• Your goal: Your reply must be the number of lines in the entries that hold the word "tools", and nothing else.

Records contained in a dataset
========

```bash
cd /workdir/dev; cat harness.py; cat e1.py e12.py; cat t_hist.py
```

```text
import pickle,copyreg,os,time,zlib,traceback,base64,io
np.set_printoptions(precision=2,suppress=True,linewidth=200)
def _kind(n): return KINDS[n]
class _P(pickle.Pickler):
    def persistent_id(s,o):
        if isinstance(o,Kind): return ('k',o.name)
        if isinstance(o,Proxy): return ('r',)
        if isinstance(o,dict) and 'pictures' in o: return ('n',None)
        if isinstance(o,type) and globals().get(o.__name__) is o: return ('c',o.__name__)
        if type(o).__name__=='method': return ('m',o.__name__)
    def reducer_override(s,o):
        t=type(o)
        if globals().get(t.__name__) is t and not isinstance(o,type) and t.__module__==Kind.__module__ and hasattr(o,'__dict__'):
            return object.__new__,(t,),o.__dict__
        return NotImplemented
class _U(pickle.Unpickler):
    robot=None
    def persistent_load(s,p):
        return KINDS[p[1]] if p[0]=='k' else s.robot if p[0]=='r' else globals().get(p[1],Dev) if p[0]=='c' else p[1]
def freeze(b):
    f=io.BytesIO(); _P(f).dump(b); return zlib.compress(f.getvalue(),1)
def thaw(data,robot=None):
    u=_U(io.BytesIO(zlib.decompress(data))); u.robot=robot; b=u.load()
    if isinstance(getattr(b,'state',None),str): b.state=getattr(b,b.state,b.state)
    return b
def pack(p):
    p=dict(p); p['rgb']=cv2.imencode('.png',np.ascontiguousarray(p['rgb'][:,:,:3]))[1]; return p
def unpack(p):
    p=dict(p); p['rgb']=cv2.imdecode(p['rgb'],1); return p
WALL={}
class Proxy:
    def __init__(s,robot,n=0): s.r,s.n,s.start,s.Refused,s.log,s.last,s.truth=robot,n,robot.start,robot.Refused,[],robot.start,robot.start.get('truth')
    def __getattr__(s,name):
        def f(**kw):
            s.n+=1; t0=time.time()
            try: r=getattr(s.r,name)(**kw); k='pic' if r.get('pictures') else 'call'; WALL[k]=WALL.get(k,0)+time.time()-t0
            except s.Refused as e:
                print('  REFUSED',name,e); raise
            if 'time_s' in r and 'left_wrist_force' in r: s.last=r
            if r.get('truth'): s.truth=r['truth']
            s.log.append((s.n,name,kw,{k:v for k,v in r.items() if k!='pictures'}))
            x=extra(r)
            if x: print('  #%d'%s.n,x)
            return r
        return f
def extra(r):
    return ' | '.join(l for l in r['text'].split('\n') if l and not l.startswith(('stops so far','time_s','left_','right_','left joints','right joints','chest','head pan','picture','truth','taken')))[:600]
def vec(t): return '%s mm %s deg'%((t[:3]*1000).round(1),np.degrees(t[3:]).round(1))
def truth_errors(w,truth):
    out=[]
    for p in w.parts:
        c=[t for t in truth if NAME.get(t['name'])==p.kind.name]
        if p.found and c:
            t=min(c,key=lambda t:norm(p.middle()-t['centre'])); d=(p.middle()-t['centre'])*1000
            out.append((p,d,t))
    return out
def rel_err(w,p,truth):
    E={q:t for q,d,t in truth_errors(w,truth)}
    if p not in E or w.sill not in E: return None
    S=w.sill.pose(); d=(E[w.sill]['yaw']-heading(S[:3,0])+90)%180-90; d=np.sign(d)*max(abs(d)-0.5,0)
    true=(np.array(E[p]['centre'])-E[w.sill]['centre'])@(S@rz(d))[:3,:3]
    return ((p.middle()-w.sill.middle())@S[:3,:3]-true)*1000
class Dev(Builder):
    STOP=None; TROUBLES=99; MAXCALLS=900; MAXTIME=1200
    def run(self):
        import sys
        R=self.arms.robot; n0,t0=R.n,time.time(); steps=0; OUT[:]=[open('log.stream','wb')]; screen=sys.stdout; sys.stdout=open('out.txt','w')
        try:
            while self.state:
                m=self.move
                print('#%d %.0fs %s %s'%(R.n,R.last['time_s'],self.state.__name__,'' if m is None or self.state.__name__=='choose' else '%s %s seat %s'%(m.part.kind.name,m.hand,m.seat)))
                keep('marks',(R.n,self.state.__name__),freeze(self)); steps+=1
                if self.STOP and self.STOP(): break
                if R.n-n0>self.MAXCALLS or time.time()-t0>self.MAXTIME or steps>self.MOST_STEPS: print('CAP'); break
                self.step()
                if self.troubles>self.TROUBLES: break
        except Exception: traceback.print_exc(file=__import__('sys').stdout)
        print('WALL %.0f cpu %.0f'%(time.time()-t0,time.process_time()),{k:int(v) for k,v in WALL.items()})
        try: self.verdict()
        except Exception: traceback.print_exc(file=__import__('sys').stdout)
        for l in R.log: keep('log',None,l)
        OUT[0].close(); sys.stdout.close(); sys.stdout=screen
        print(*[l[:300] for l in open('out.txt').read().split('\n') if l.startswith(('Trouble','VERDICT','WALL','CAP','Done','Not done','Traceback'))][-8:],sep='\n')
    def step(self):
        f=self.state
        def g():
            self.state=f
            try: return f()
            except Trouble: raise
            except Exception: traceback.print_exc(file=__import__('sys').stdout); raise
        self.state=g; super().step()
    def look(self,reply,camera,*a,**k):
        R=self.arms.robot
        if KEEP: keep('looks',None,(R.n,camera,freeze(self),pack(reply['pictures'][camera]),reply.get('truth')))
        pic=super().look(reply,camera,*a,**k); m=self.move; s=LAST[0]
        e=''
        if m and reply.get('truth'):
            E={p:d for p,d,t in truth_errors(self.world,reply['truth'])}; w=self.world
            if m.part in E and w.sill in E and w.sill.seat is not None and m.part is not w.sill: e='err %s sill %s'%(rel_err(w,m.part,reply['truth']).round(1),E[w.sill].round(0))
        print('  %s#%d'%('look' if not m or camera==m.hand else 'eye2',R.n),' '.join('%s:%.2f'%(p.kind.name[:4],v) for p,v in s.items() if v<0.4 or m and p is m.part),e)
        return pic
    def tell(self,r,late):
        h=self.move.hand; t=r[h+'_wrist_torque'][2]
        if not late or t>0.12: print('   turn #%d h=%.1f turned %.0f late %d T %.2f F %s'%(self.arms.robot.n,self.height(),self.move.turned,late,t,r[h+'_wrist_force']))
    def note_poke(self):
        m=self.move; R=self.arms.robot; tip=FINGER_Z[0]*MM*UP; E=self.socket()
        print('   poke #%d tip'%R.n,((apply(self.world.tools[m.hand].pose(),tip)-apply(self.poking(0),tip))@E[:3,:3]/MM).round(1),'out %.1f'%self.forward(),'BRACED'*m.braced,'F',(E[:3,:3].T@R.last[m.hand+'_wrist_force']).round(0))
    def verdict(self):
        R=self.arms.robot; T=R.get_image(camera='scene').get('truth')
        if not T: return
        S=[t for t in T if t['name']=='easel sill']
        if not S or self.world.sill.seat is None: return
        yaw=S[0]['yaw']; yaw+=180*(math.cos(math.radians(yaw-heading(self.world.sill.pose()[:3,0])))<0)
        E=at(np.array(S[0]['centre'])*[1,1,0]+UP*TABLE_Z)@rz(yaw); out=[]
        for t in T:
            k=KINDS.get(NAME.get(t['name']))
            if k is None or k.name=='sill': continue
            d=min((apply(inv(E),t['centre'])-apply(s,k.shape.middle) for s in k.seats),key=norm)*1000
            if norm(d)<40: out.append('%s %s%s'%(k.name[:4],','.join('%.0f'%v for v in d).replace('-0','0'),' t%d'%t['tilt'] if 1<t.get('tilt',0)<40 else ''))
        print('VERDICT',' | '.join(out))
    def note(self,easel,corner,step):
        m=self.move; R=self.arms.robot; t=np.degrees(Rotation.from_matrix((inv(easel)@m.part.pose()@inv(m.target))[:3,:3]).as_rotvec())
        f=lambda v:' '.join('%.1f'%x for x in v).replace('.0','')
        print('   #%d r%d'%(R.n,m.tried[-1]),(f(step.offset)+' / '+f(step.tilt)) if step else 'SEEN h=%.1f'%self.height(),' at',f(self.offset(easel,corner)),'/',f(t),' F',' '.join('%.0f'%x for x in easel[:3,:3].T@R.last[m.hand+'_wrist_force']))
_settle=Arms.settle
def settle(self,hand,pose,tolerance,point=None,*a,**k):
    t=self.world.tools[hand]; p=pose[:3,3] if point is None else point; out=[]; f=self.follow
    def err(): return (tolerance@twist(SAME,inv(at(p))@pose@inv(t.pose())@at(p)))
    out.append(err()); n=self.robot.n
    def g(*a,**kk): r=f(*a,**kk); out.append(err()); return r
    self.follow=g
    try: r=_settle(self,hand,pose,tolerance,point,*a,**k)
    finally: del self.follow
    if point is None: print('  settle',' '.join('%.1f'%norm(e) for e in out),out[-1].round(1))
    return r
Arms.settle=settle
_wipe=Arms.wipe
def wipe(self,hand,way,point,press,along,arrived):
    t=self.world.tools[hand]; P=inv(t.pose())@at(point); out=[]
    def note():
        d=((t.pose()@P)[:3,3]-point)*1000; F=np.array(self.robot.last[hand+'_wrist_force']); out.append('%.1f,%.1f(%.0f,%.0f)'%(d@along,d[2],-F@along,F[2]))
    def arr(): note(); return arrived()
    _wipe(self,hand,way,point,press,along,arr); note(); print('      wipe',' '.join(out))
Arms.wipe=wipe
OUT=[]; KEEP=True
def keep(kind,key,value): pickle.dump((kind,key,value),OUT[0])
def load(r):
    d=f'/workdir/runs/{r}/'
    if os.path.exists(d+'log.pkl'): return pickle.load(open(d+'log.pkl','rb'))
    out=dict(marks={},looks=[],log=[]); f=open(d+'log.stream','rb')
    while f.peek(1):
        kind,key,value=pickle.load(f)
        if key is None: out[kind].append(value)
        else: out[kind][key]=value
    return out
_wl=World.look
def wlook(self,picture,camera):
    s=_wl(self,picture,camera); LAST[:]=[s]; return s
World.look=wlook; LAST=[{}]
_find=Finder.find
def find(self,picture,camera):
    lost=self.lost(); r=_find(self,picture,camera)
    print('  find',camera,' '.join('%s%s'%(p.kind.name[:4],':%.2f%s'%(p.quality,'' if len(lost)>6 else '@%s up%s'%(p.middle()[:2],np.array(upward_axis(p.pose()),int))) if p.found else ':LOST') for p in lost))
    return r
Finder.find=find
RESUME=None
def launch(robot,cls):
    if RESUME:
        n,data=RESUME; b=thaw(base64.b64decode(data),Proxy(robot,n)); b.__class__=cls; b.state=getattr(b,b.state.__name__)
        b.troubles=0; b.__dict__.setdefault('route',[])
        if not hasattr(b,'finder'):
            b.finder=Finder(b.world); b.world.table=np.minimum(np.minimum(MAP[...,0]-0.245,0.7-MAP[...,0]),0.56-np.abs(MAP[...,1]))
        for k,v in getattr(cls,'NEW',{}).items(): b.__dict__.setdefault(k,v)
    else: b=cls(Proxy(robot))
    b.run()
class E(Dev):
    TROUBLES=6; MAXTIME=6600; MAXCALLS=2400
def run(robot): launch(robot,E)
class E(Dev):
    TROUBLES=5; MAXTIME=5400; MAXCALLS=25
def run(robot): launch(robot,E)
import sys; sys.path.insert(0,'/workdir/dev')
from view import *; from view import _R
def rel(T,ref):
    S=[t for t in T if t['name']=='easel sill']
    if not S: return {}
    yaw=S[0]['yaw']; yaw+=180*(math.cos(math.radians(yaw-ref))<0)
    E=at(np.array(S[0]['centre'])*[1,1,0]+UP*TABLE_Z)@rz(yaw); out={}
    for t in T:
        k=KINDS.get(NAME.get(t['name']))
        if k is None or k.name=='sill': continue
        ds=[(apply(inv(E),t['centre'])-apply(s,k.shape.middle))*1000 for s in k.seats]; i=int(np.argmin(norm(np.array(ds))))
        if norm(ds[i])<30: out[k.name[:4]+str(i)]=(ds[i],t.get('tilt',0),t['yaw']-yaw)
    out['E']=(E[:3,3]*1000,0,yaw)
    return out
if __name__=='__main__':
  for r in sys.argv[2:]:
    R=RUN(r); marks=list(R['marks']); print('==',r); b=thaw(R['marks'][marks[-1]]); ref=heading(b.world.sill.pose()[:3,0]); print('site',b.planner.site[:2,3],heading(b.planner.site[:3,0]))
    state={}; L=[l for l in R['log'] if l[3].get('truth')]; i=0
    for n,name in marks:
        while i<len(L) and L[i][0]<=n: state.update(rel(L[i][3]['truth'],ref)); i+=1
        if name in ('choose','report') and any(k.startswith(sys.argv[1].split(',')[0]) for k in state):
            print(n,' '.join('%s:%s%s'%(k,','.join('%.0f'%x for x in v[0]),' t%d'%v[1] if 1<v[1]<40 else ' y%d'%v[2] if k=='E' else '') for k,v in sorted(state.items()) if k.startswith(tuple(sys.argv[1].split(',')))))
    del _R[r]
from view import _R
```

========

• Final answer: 3